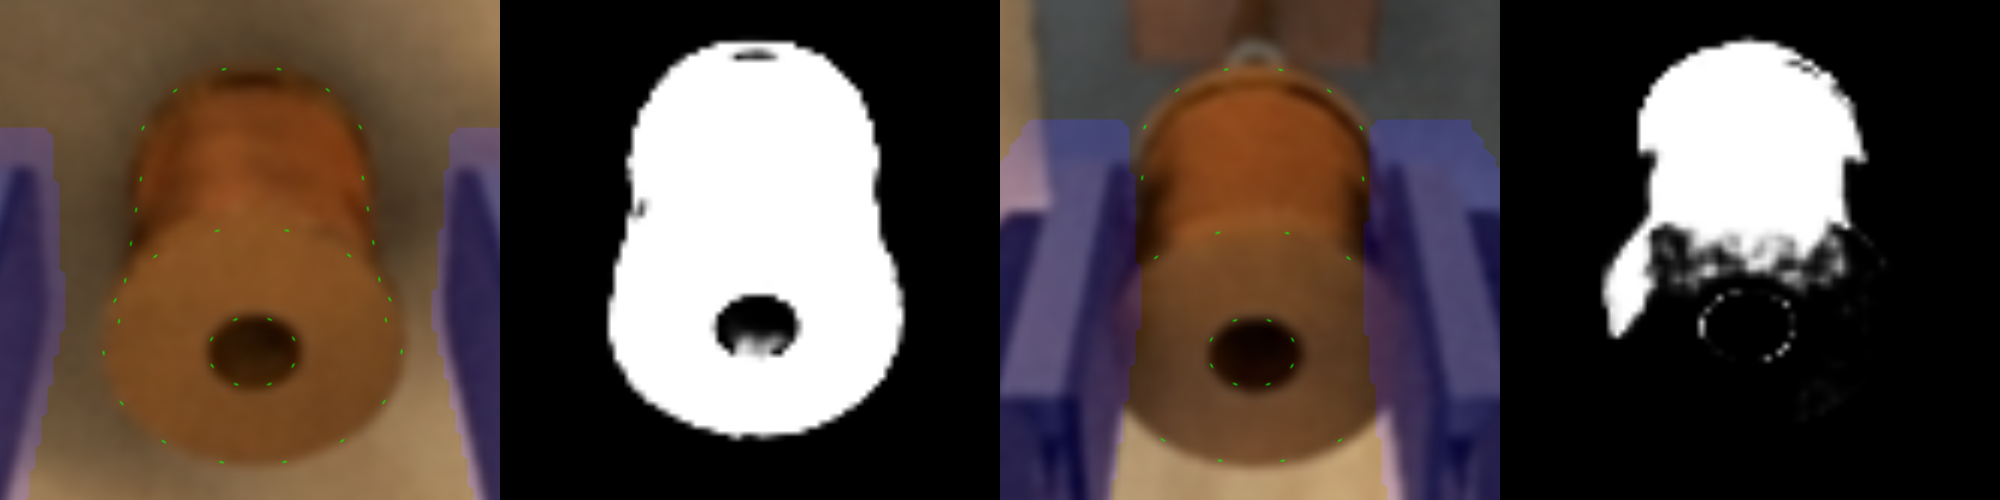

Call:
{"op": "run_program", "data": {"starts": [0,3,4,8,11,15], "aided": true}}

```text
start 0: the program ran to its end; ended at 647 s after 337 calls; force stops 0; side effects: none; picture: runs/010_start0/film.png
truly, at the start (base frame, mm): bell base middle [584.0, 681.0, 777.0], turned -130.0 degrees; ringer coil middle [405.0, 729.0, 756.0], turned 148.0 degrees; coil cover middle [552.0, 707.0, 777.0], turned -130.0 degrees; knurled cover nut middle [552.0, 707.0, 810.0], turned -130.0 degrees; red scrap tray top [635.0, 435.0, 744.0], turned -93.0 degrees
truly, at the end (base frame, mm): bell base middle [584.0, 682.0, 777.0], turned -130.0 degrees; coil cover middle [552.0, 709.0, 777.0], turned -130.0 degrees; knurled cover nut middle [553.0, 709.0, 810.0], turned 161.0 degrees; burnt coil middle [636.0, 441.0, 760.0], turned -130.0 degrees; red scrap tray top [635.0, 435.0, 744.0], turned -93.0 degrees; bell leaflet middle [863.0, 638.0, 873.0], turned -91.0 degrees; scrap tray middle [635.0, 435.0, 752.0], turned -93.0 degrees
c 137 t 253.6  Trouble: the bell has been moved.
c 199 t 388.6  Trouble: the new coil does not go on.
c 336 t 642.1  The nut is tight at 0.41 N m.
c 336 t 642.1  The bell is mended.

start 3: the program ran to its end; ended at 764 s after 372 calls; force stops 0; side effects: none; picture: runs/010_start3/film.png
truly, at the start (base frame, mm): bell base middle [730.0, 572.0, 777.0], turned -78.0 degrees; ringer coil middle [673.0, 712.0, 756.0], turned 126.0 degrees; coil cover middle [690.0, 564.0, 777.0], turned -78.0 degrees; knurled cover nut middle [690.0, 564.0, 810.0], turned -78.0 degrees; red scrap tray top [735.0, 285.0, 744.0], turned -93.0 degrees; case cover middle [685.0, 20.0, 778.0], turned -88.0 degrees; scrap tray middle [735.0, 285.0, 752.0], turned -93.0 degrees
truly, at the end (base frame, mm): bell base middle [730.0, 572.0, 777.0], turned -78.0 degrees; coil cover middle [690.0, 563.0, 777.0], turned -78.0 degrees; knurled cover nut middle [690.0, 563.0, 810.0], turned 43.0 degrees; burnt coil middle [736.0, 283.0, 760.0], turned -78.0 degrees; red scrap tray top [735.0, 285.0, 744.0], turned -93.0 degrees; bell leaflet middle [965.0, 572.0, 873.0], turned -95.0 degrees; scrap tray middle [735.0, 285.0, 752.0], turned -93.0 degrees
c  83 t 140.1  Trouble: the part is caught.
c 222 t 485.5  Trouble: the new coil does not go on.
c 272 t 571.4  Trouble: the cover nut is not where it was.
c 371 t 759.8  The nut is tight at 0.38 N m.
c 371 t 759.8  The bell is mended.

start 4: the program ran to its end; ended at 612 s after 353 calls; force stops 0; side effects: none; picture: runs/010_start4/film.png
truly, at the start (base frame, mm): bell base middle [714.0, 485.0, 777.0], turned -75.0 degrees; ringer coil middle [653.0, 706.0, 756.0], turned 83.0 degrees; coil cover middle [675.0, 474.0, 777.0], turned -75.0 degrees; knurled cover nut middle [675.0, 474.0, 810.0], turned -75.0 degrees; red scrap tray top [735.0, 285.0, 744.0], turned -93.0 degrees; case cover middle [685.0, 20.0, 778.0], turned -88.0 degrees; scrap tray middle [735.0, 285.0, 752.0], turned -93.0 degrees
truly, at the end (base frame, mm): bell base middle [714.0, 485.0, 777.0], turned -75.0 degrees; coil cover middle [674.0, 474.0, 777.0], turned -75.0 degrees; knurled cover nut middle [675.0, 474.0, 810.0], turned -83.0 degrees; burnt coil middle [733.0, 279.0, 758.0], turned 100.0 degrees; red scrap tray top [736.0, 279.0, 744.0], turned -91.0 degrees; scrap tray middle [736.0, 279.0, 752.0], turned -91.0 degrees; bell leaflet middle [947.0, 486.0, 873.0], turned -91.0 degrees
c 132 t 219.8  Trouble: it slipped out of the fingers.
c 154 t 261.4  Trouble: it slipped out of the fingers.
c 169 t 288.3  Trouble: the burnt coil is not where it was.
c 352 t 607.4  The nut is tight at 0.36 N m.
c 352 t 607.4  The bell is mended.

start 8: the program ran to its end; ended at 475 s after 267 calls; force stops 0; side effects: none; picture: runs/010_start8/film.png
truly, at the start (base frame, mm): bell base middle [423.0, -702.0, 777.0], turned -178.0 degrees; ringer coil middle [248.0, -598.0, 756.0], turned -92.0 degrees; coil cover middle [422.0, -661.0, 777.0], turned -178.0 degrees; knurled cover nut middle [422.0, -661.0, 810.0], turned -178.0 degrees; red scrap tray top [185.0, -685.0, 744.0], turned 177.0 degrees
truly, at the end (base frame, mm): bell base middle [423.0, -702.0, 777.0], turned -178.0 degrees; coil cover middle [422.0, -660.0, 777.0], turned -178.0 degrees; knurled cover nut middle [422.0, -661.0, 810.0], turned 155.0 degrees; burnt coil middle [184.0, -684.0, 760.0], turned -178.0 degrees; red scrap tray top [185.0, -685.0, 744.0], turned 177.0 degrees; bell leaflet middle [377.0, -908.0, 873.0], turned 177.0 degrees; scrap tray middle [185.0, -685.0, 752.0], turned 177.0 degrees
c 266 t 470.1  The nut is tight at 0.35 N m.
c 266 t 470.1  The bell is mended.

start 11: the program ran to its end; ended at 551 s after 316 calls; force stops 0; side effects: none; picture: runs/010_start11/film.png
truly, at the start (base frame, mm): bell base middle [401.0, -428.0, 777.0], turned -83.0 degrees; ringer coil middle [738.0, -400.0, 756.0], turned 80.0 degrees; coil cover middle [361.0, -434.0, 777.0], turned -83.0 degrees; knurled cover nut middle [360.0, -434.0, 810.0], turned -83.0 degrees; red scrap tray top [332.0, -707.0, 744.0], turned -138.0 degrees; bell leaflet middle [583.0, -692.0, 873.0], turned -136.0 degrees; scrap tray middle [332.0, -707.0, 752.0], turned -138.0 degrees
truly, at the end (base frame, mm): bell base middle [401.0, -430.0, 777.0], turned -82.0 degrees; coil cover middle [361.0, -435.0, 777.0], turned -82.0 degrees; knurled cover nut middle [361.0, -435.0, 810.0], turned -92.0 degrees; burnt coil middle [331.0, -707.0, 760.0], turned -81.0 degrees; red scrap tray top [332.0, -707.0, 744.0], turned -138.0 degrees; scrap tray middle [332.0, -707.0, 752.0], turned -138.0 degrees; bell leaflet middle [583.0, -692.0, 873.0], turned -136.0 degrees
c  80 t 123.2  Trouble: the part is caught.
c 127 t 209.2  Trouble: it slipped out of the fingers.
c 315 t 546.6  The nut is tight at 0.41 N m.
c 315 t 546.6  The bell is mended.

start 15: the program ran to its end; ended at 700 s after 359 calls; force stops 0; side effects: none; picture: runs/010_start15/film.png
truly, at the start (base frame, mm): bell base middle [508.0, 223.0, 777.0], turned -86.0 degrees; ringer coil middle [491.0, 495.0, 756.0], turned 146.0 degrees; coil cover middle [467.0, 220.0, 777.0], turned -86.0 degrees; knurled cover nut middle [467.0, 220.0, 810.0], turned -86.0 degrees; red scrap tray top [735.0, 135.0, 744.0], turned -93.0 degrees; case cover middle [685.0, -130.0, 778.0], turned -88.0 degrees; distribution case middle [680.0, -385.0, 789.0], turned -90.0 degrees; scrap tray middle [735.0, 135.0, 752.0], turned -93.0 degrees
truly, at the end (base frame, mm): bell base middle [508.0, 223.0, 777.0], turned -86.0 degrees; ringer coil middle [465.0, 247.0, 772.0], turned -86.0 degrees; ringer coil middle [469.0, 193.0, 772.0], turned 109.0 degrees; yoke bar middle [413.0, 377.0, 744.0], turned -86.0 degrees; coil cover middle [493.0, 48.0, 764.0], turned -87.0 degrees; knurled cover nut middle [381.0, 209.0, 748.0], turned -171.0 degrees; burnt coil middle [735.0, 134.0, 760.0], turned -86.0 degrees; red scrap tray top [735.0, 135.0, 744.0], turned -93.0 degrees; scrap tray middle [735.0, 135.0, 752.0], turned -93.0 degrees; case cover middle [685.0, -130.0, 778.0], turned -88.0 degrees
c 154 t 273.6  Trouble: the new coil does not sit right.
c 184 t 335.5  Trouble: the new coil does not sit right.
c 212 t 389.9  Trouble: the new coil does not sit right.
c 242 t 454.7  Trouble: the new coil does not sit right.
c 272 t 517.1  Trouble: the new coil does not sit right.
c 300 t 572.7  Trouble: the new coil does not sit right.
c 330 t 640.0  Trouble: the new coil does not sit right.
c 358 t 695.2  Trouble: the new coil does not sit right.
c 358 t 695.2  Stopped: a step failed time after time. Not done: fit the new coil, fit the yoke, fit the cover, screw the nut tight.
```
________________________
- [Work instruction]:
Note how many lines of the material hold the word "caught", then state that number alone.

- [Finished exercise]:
2